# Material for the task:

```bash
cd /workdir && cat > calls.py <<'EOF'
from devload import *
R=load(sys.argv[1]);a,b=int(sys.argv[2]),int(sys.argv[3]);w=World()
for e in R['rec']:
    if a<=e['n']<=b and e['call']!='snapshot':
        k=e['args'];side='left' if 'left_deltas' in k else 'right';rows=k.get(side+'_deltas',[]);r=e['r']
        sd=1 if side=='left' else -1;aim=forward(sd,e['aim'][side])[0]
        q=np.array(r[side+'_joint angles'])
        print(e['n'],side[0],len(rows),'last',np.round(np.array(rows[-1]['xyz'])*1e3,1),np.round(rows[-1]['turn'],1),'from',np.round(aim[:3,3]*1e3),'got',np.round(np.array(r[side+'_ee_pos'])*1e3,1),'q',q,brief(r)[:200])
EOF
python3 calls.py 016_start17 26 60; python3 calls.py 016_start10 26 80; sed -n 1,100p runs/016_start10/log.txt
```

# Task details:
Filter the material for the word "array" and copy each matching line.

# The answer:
        q=np.array(r[side+'_joint angles'])
        print(e['n'],side[0],len(rows),'last',np.round(np.array(rows[-1]['xyz'])*1e3,1),np.round(rows[-1]['turn'],1),'from',np.round(aim[:3,3]*1e3),'got',np.round(np.array(r[side+'_ee_pos'])*1e3,1),'q',q,brief(r)[:200])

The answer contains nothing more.